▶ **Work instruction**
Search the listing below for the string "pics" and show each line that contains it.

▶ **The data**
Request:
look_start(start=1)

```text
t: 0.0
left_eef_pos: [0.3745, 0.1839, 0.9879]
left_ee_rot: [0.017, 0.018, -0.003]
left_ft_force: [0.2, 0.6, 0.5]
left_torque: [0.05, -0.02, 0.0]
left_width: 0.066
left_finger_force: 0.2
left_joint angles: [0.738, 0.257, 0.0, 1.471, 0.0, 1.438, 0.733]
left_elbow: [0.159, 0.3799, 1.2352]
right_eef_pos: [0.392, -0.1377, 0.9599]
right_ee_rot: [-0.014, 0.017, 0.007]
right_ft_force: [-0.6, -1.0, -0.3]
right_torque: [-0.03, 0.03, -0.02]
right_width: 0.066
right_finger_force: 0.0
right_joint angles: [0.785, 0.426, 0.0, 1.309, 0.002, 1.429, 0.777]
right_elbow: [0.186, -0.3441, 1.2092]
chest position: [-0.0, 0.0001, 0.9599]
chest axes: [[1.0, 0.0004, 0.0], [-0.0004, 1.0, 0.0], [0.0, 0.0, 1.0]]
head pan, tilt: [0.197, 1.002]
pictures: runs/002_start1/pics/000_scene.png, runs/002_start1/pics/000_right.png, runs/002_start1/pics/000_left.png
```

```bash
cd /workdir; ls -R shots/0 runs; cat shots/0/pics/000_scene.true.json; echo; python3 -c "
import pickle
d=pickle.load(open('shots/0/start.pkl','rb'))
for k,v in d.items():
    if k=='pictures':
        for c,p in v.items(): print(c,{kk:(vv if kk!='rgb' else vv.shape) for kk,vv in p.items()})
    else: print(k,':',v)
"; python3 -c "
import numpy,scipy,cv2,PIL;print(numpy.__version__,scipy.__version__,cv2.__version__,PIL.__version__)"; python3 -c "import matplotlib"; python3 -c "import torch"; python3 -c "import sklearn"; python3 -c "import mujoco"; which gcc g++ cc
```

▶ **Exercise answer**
pictures: runs/002_start1/pics/000_scene.png, runs/002_start1/pics/000_right.png, runs/002_start1/pics/000_left.png
cd /workdir; ls -R shots/0 runs; cat shots/0/pics/000_scene.true.json; echo; python3 -c "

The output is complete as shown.